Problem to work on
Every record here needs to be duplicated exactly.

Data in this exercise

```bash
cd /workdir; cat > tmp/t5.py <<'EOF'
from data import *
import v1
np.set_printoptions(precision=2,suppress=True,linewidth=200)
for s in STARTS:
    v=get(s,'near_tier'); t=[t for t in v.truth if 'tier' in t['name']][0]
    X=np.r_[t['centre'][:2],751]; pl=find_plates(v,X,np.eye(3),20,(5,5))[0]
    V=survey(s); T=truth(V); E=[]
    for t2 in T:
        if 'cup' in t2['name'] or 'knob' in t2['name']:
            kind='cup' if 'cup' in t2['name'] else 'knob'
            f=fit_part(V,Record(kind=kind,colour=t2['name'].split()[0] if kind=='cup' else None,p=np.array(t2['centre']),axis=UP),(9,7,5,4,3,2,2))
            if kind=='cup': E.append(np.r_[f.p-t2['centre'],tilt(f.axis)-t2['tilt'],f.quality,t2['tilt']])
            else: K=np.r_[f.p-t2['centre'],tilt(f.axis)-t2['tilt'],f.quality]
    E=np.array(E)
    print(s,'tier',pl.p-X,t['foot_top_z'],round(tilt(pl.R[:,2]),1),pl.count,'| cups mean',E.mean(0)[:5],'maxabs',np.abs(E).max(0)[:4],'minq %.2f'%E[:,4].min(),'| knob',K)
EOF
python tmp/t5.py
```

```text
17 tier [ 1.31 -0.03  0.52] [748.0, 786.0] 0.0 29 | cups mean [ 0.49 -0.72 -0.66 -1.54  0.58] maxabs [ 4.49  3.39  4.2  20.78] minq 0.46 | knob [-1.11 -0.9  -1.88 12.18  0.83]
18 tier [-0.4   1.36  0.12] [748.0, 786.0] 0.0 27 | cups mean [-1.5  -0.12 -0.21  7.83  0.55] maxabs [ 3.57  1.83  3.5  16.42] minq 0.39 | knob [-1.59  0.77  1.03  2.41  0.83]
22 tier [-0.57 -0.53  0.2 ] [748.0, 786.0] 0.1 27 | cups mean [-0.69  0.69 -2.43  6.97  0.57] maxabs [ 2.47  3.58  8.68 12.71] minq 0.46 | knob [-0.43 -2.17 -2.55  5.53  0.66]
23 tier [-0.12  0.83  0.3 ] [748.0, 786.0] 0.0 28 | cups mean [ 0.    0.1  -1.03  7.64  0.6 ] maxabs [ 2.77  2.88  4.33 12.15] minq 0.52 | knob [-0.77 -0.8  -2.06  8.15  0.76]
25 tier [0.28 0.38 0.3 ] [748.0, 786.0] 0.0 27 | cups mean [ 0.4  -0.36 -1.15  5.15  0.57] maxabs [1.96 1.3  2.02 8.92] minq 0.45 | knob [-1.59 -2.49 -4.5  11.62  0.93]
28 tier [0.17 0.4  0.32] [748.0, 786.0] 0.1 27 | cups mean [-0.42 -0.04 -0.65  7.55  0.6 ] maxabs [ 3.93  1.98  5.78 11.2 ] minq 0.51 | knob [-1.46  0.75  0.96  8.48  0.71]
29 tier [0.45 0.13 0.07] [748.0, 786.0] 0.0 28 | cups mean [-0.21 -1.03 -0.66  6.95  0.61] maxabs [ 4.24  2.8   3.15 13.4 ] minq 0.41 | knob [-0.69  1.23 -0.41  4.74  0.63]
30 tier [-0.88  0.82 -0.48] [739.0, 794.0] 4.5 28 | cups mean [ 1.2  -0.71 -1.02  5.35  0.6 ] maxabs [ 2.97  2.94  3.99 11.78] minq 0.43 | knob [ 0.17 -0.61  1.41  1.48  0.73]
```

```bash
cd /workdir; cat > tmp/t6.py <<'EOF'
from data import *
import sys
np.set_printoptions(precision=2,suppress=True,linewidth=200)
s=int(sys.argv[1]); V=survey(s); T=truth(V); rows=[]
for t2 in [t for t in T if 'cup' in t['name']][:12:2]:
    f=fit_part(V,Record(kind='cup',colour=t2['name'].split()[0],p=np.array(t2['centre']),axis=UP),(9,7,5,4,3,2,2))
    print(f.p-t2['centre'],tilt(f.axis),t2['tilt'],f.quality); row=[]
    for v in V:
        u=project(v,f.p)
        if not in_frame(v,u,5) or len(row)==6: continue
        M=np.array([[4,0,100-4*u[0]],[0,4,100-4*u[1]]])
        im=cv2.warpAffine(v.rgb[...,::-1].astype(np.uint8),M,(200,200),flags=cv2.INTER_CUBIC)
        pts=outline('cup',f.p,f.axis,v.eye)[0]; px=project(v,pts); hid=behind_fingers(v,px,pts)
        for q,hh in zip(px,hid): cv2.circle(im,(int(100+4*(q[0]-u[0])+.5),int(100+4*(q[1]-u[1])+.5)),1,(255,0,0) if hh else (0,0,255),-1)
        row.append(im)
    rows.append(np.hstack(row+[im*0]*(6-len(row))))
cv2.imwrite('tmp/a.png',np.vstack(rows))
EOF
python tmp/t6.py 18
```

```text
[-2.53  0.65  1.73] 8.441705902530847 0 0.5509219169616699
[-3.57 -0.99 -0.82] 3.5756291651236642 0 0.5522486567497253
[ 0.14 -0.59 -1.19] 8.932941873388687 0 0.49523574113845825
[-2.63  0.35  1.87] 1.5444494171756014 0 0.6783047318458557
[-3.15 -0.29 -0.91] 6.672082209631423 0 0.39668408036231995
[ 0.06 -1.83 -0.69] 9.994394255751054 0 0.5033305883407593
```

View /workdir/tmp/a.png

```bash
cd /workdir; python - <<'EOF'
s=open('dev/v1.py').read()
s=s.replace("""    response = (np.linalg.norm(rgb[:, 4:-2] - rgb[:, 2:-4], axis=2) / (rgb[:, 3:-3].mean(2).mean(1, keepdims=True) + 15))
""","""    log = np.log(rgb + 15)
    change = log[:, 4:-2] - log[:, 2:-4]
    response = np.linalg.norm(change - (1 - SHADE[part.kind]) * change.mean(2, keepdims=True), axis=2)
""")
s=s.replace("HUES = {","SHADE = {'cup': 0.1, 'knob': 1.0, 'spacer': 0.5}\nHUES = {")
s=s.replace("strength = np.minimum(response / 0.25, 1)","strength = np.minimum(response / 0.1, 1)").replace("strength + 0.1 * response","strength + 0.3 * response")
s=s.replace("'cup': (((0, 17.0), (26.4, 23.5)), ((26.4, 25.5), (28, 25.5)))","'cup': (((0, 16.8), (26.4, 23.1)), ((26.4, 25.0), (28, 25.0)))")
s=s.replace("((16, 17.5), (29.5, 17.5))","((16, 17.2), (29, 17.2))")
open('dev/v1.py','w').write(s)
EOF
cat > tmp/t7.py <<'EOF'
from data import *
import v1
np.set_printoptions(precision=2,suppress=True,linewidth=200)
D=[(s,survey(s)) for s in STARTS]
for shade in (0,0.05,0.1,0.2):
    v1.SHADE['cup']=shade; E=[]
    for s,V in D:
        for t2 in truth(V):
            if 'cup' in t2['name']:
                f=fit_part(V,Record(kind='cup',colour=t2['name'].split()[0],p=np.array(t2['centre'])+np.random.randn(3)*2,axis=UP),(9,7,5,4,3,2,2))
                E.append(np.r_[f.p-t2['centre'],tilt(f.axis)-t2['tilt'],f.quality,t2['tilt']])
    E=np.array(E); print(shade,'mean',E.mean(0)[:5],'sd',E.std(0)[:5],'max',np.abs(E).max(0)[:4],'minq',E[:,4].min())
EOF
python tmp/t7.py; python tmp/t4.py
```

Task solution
```bash
cd /workdir; cat > tmp/t5.py <<'EOF'
from data import *
import v1
np.set_printoptions(precision=2,suppress=True,linewidth=200)
for s in STARTS:
    v=get(s,'near_tier'); t=[t for t in v.truth if 'tier' in t['name']][0]
    X=np.r_[t['centre'][:2],751]; pl=find_plates(v,X,np.eye(3),20,(5,5))[0]
    V=survey(s); T=truth(V); E=[]
    for t2 in T:
        if 'cup' in t2['name'] or 'knob' in t2['name']:
            kind='cup' if 'cup' in t2['name'] else 'knob'
            f=fit_part(V,Record(kind=kind,colour=t2['name'].split()[0] if kind=='cup' else None,p=np.array(t2['centre']),axis=UP),(9,7,5,4,3,2,2))
            if kind=='cup': E.append(np.r_[f.p-t2['centre'],tilt(f.axis)-t2['tilt'],f.quality,t2['tilt']])
            else: K=np.r_[f.p-t2['centre'],tilt(f.axis)-t2['tilt'],f.quality]
    E=np.array(E)
    print(s,'tier',pl.p-X,t['foot_top_z'],round(tilt(pl.R[:,2]),1),pl.count,'| cups mean',E.mean(0)[:5],'maxabs',np.abs(E).max(0)[:4],'minq %.2f'%E[:,4].min(),'| knob',K)
EOF
python tmp/t5.py
```

```text
17 tier [ 1.31 -0.03  0.52] [748.0, 786.0] 0.0 29 | cups mean [ 0.49 -0.72 -0.66 -1.54  0.58] maxabs [ 4.49  3.39  4.2  20.78] minq 0.46 | knob [-1.11 -0.9  -1.88 12.18  0.83]
18 tier [-0.4   1.36  0.12] [748.0, 786.0] 0.0 27 | cups mean [-1.5  -0.12 -0.21  7.83  0.55] maxabs [ 3.57  1.83  3.5  16.42] minq 0.39 | knob [-1.59  0.77  1.03  2.41  0.83]
22 tier [-0.57 -0.53  0.2 ] [748.0, 786.0] 0.1 27 | cups mean [-0.69  0.69 -2.43  6.97  0.57] maxabs [ 2.47  3.58  8.68 12.71] minq 0.46 | knob [-0.43 -2.17 -2.55  5.53  0.66]
23 tier [-0.12  0.83  0.3 ] [748.0, 786.0] 0.0 28 | cups mean [ 0.    0.1  -1.03  7.64  0.6 ] maxabs [ 2.77  2.88  4.33 12.15] minq 0.52 | knob [-0.77 -0.8  -2.06  8.15  0.76]
25 tier [0.28 0.38 0.3 ] [748.0, 786.0] 0.0 27 | cups mean [ 0.4  -0.36 -1.15  5.15  0.57] maxabs [1.96 1.3  2.02 8.92] minq 0.45 | knob [-1.59 -2.49 -4.5  11.62  0.93]
28 tier [0.17 0.4  0.32] [748.0, 786.0] 0.1 27 | cups mean [-0.42 -0.04 -0.65  7.55  0.6 ] maxabs [ 3.93  1.98  5.78 11.2 ] minq 0.51 | knob [-1.46  0.75  0.96  8.48  0.71]
29 tier [0.45 0.13 0.07] [748.0, 786.0] 0.0 28 | cups mean [-0.21 -1.03 -0.66  6.95  0.61] maxabs [ 4.24  2.8   3.15 13.4 ] minq 0.41 | knob [-0.69  1.23 -0.41  4.74  0.63]
30 tier [-0.88  0.82 -0.48] [739.0, 794.0] 4.5 28 | cups mean [ 1.2  -0.71 -1.02  5.35  0.6 ] maxabs [ 2.97  2.94  3.99 11.78] minq 0.43 | knob [ 0.17 -0.61  1.41  1.48  0.73]
```

```bash
cd /workdir; cat > tmp/t6.py <<'EOF'
from data import *
import sys
np.set_printoptions(precision=2,suppress=True,linewidth=200)
s=int(sys.argv[1]); V=survey(s); T=truth(V); rows=[]
for t2 in [t for t in T if 'cup' in t['name']][:12:2]:
    f=fit_part(V,Record(kind='cup',colour=t2['name'].split()[0],p=np.array(t2['centre']),axis=UP),(9,7,5,4,3,2,2))
    print(f.p-t2['centre'],tilt(f.axis),t2['tilt'],f.quality); row=[]
    for v in V:
        u=project(v,f.p)
        if not in_frame(v,u,5) or len(row)==6: continue
        M=np.array([[4,0,100-4*u[0]],[0,4,100-4*u[1]]])
        im=cv2.warpAffine(v.rgb[...,::-1].astype(np.uint8),M,(200,200),flags=cv2.INTER_CUBIC)
        pts=outline('cup',f.p,f.axis,v.eye)[0]; px=project(v,pts); hid=behind_fingers(v,px,pts)
        for q,hh in zip(px,hid): cv2.circle(im,(int(100+4*(q[0]-u[0])+.5),int(100+4*(q[1]-u[1])+.5)),1,(255,0,0) if hh else (0,0,255),-1)
        row.append(im)
    rows.append(np.hstack(row+[im*0]*(6-len(row))))
cv2.imwrite('tmp/a.png',np.vstack(rows))
EOF
python tmp/t6.py 18
```

```text
[-2.53  0.65  1.73] 8.441705902530847 0 0.5509219169616699
[-3.57 -0.99 -0.82] 3.5756291651236642 0 0.5522486567497253
[ 0.14 -0.59 -1.19] 8.932941873388687 0 0.49523574113845825
[-2.63  0.35  1.87] 1.5444494171756014 0 0.6783047318458557
[-3.15 -0.29 -0.91] 6.672082209631423 0 0.39668408036231995
[ 0.06 -1.83 -0.69] 9.994394255751054 0 0.5033305883407593
```

View /workdir/tmp/a.png

```bash
cd /workdir; python - <<'EOF'
s=open('dev/v1.py').read()
s=s.replace("""    response = (np.linalg.norm(rgb[:, 4:-2] - rgb[:, 2:-4], axis=2) / (rgb[:, 3:-3].mean(2).mean(1, keepdims=True) + 15))
""","""    log = np.log(rgb + 15)
    change = log[:, 4:-2] - log[:, 2:-4]
    response = np.linalg.norm(change - (1 - SHADE[part.kind]) * change.mean(2, keepdims=True), axis=2)
""")
s=s.replace("HUES = {","SHADE = {'cup': 0.1, 'knob': 1.0, 'spacer': 0.5}\nHUES = {")
s=s.replace("strength = np.minimum(response / 0.25, 1)","strength = np.minimum(response / 0.1, 1)").replace("strength + 0.1 * response","strength + 0.3 * response")
s=s.replace("'cup': (((0, 17.0), (26.4, 23.5)), ((26.4, 25.5), (28, 25.5)))","'cup': (((0, 16.8), (26.4, 23.1)), ((26.4, 25.0), (28, 25.0)))")
s=s.replace("((16, 17.5), (29.5, 17.5))","((16, 17.2), (29, 17.2))")
open('dev/v1.py','w').write(s)
EOF
cat > tmp/t7.py <<'EOF'
from data import *
import v1
np.set_printoptions(precision=2,suppress=True,linewidth=200)
D=[(s,survey(s)) for s in STARTS]
for shade in (0,0.05,0.1,0.2):
    v1.SHADE['cup']=shade; E=[]
    for s,V in D:
        for t2 in truth(V):
            if 'cup' in t2['name']:
                f=fit_part(V,Record(kind='cup',colour=t2['name'].split()[0],p=np.array(t2['centre'])+np.random.randn(3)*2,axis=UP),(9,7,5,4,3,2,2))
                E.append(np.r_[f.p-t2['centre'],tilt(f.axis)-t2['tilt'],f.quality,t2['tilt']])
    E=np.array(E); print(shade,'mean',E.mean(0)[:5],'sd',E.std(0)[:5],'max',np.abs(E).max(0)[:4],'minq',E[:,4].min())
EOF
python tmp/t7.py; python tmp/t4.py
```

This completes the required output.